Marcia se llevó la mano a la boca para ocultar una sonrisa y el rubor que le subía por la cara.

—Es muy bueno conmigo.

T. W. se sintió culpable por un momento y se preguntó cuándo había sido la última vez que le había regalado algo frívolo y bonito a su esposa. Había sido… bueno, el año pasado le había comprado un Volvo.

Caramba.

—Tú te lo mereces —dijo él rápidamente, mientras pensaba por alguna razón en la cantidad de noches que su esposa pasaba sola en la casa—. Así que, por favor, vete a casa y pásalo bien.

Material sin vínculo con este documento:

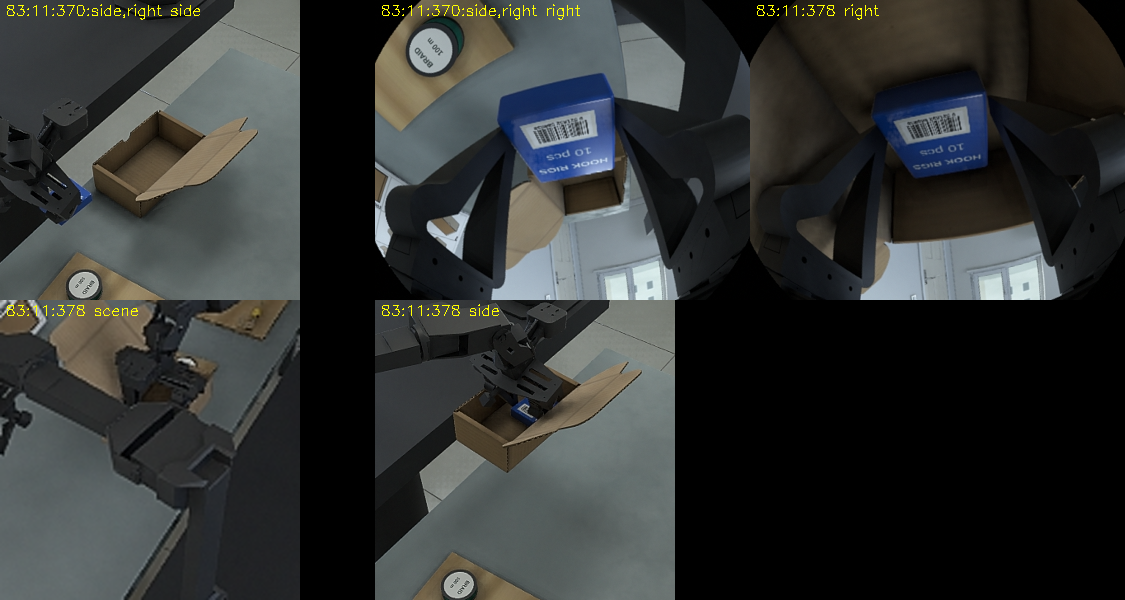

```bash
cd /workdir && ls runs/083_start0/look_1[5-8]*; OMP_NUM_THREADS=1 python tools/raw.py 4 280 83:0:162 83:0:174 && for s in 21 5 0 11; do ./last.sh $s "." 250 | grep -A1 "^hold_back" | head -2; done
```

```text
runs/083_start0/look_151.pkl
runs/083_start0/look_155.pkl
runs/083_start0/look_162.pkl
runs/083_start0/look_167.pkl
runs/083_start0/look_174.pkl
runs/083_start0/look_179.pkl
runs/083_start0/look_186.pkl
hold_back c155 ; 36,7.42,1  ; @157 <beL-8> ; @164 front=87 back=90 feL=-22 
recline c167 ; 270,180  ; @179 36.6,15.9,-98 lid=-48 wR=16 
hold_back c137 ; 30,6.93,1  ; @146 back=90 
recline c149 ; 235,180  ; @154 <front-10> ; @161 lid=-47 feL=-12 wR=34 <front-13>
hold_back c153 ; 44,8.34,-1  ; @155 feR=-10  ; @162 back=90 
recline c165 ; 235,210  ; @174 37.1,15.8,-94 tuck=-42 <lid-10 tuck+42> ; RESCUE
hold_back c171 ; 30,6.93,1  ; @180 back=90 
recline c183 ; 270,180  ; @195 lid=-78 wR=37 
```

—Eso haré, doctor. Merci mille fois. —Marcia hizo una especie de inclinación y se dirigió al mostrador de recepción, que en realidad no era más que una mesa antigua, con un teléfono escondido en el cajón y un ordenador que se encendía al abrir un panel de madera—. Voy a apagar el sistema y esperaré a su paciente para recibirlo.

—Que tengas una buena noche.

Cuando T. W. dio media vuelta, sacó del bolsillo la mano de las cicatrices. Siempre que estaba con ella la escondía, un gesto que le quedaba de sus tiempos de adolescente acomplejado. Era ridículo. Él estaba felizmente casado y ni siquiera se sentía atraído por Marcia, así que no debería preocuparle. Pero las cicatrices dejaban huellas más profundas que las visibles y, así como la piel a veces no sanaba bien, la psique de la gente que tenía defectos físicos solía sentirse mal en ciertas situaciones.

Los tres láseres que había en la clínica se utilizaban para tratar venas varicosas en las piernas, marcas de nacimiento e imperfecciones dermatológicas, así como para hacer tratamientos de exfoliación profunda de la piel de la cara y quitar las marcas con las que quedaban los pacientes de cáncer que recibían radiación.

B. Nalla debía necesitar que le hicieran alguna de esas cosas, pero si T. W. fuera jugador, apostaría por un tratamiento de exfoliación profunda. Parecía lo más probable… una cita de noche, en la clínica cosmética, con un nombre misterioso. No cabía duda de que debía de ser algún millonario con una imperiosa necesidad de privacidad.

En fin, había que respetar los gustos de los clientes.

T. W. entró en la cabina número dos, que era su preferida aunque no tenía ninguna razón especial para ello, se sentó detrás del escritorio de caoba y entró al sistema para revisar la historia de los pacientes que acudirían al día siguiente. Luego se concentró en los informes de los residentes de dermatología, pues tales eran los papeles que había bajado para revisar.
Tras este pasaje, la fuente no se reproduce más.